Rhonda allowed herself a few seconds of contemplation. Then she squared her shoulders and tucked a saucy curl behind her left ear and smoothed down the front and back and sides of her frilly skirt, rumpled from a hasty i
mprovisational scoot along the brick flank of a building.
“Let’s go to work,” she said.
* * *
They threaded their way carefully along the corridor, not quite certain what they would do or how they would do it, knowing only that it felt good to be in motion, to be doing something, to be heading somewhere.
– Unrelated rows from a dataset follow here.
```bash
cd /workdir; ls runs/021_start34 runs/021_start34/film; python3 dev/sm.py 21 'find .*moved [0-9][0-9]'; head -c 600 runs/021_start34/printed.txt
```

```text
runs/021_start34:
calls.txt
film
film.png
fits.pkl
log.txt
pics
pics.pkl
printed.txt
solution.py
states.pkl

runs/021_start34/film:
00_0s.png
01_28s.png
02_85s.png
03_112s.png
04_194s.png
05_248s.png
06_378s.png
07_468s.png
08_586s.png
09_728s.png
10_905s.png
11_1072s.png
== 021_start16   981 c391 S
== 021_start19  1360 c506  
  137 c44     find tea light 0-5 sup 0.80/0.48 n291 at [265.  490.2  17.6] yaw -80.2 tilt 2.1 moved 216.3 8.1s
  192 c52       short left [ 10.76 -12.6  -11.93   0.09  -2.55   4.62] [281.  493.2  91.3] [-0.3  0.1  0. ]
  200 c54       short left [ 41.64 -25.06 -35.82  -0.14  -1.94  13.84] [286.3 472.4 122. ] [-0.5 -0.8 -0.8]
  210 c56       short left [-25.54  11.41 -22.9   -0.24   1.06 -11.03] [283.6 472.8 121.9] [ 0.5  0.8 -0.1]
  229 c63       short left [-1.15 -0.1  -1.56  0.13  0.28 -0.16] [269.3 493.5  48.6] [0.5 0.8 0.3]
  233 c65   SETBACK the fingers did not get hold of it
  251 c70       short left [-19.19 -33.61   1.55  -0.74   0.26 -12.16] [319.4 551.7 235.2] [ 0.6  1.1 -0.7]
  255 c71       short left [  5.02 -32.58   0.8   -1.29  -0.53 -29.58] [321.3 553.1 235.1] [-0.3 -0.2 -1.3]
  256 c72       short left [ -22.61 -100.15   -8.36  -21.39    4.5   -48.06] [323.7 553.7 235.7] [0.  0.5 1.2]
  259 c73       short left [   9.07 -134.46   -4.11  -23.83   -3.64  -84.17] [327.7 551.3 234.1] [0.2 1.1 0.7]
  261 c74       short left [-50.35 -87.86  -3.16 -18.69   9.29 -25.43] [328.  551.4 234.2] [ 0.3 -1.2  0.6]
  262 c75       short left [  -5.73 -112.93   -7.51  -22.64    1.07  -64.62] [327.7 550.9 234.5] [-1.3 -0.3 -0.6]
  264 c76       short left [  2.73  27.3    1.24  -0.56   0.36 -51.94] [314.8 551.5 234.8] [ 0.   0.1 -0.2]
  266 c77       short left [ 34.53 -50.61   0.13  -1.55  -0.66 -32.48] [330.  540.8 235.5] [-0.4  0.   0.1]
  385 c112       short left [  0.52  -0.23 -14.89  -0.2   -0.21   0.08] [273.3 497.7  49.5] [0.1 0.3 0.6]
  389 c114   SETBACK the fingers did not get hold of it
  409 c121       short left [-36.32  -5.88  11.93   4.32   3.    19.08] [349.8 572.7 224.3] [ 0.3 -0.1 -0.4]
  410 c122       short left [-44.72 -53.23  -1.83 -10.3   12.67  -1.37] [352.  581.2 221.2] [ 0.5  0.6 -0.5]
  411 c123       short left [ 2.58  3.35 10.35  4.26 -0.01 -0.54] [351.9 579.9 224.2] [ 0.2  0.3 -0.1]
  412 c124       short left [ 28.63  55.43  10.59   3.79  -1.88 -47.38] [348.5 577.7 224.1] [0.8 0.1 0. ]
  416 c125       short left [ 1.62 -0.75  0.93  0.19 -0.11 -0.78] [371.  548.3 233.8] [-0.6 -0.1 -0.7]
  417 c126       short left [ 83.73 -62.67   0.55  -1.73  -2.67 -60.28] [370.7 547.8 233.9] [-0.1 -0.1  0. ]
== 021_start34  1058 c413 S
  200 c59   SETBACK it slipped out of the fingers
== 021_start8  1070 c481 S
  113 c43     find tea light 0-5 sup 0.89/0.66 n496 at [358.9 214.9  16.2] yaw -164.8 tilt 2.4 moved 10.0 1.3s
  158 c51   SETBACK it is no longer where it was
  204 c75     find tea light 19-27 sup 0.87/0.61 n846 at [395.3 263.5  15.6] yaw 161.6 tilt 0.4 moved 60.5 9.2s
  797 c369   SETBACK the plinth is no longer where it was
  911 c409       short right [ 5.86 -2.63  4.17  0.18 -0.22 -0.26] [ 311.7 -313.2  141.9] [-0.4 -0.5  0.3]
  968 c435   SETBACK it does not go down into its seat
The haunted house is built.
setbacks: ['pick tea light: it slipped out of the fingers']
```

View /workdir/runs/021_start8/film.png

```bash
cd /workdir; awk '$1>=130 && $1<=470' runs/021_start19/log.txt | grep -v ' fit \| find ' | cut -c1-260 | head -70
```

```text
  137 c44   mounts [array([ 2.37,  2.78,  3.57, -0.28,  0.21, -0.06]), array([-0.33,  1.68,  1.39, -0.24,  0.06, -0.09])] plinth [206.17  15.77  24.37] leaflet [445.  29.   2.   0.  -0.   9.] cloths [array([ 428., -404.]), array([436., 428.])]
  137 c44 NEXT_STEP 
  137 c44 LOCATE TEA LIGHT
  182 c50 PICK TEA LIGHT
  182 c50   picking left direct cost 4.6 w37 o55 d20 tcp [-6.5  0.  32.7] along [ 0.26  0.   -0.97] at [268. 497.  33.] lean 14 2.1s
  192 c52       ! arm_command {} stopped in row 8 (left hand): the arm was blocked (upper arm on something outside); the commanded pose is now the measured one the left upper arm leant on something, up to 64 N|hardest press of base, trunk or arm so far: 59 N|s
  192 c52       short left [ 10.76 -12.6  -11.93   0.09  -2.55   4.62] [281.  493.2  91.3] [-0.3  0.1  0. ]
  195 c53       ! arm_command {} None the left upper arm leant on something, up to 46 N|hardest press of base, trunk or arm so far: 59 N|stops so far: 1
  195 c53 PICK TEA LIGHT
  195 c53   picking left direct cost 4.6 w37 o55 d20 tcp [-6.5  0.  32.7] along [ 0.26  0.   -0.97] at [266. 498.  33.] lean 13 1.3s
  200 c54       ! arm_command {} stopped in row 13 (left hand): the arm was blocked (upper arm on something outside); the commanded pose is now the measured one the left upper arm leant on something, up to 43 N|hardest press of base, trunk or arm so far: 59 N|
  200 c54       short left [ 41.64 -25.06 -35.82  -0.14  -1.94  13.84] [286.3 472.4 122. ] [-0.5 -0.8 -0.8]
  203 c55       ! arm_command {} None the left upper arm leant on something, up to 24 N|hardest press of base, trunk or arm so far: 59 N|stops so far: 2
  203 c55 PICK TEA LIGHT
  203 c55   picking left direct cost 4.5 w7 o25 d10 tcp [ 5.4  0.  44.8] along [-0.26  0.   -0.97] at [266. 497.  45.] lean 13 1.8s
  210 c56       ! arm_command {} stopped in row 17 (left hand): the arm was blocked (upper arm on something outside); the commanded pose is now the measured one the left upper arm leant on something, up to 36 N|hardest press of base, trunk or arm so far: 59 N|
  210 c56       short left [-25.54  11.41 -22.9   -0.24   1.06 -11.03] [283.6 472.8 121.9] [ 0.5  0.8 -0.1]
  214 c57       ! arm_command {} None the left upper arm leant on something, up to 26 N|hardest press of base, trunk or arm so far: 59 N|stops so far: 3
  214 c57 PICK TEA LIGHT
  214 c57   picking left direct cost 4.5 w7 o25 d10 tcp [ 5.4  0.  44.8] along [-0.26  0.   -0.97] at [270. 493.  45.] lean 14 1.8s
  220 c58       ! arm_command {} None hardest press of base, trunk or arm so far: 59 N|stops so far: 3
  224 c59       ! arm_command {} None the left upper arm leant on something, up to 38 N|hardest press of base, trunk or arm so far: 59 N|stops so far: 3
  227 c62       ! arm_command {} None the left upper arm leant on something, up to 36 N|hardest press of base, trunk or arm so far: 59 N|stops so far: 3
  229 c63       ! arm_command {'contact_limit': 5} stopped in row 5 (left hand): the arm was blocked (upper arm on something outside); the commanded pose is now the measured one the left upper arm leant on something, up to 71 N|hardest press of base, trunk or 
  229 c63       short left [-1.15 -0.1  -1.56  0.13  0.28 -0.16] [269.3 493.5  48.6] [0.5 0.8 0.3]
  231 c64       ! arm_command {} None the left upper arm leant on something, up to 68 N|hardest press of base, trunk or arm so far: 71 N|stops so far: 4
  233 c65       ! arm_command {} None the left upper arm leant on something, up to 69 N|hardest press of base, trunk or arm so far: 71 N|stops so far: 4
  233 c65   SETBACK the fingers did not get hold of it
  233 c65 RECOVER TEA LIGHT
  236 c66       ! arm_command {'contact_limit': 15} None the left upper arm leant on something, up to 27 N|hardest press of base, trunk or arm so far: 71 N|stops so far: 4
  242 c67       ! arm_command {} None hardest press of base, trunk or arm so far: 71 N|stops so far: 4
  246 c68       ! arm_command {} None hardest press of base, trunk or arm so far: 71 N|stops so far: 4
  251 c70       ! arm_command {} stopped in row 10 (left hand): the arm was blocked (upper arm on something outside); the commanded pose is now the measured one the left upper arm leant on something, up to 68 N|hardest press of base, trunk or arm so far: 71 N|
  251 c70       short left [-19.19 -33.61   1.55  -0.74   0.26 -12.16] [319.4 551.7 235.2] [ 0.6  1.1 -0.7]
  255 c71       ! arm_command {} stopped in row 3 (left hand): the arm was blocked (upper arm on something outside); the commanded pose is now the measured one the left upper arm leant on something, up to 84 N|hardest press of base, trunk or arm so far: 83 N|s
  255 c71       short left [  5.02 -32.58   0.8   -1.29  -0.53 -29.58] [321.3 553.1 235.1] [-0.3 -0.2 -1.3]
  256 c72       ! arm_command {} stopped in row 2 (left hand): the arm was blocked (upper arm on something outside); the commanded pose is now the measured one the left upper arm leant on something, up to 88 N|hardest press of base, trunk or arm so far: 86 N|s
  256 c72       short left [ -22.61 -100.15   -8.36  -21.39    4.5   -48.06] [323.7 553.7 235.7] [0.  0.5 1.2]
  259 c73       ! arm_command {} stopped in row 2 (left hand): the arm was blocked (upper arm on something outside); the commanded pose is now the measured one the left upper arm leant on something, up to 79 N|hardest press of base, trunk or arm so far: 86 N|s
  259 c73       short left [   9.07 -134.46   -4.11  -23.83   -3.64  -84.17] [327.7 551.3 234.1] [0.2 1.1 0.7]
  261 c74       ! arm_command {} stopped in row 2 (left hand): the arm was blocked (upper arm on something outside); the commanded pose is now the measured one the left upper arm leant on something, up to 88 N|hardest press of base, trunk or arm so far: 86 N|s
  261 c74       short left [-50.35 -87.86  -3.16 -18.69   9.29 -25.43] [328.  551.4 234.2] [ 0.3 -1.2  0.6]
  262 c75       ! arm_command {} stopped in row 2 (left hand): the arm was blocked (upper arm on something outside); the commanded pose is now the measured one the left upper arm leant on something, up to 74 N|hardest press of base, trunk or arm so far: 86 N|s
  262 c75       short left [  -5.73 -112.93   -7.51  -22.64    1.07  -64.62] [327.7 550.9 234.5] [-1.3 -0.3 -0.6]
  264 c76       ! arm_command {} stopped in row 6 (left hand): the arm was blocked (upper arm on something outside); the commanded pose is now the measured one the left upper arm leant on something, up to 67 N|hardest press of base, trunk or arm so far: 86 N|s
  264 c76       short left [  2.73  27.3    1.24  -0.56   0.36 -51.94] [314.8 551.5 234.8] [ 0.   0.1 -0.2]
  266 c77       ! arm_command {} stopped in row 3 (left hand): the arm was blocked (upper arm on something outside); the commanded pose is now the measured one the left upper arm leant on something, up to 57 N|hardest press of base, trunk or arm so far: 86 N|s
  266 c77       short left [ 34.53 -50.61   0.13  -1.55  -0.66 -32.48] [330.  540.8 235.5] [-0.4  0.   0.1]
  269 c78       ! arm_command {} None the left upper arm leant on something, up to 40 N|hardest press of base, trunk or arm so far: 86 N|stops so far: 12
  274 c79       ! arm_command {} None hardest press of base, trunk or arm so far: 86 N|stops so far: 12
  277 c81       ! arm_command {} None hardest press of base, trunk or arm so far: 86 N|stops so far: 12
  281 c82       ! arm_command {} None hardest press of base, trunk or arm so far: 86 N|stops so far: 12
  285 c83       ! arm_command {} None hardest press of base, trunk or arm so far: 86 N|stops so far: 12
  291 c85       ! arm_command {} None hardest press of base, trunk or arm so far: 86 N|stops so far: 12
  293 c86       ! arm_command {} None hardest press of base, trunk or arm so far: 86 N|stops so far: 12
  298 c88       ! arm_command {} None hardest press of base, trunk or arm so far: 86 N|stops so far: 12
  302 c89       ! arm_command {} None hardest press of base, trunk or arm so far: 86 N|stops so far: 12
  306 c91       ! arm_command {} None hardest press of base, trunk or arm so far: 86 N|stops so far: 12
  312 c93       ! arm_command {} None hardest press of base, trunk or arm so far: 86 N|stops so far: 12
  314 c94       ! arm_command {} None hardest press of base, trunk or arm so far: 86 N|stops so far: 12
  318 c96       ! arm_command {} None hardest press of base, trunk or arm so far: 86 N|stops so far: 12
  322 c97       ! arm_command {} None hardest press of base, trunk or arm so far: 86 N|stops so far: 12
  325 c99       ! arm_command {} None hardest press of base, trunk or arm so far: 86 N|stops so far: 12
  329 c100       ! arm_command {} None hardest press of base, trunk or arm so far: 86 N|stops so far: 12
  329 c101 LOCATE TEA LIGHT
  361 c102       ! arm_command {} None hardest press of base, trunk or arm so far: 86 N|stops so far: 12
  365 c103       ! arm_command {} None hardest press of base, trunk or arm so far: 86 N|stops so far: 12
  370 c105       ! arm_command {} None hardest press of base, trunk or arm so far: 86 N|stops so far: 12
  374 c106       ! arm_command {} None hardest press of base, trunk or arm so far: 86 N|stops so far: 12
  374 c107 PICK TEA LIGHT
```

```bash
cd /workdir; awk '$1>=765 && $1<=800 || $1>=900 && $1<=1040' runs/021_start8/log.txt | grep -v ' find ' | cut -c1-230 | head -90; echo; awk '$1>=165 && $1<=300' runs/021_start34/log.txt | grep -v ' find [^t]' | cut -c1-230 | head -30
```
Jason was in the lead—he knew the way, having raced through this hall in the other direction just minutes ago to let them in—and then came Bell, then Rhonda. From behind closed doors labeled STAFF ONLY they could hear the heavy vibrations of the medical center’s HVAC system, the steady rumble from the workings of the power grid required to keep it all going twenty-four hours a day.
“I’m thinking they stuck her somewhere,” Jason said, in a raspy whisper delivered out of the side of his mouth, “and we gotta find her.” He gave them a brief rundown of what he’d done after ducking out of the corridor while Bell talked to Sally Fugate. “Could tell they were giving us the runaround,” he said, “and figured I could do a hell of a lot more good poking around on my own, trying to figure out what these bastards have done with Lindy.” And so poke he did, he said, moseying across the long halls, their lights turned down to a muted glow because of the late hour. Nobody noticed him. When a guard seemed to take undue interest, Jason said, he found a broom and used it—not with enthusiasm, but lackadaisically. “That did the trick,” Jason reported, proud of his evasive maneuvers. “They knew I must be on staff. ’Cause I was a lazy bastard.”
Then he caught a break. He ran into Jimmy Dillon, a friend of his brother Eddie’s, who really was on the custodial staff, working the overnight shift. Jason showed him a cell phone picture of Lindy, asked for guidance in finding her. Jimmy told him about the hospital morgue.
“Don’t tell me,” Bell said, filled with dread, “that you broke into the mor—”
“No way. Jimmy said I’d never get near the place. But he could—just close enough, anyway, to look at the logbook. Came back and told me that Lindy’s name ain’t there. Like I said, Mrs. Elkins—she ain’t dead. No way.”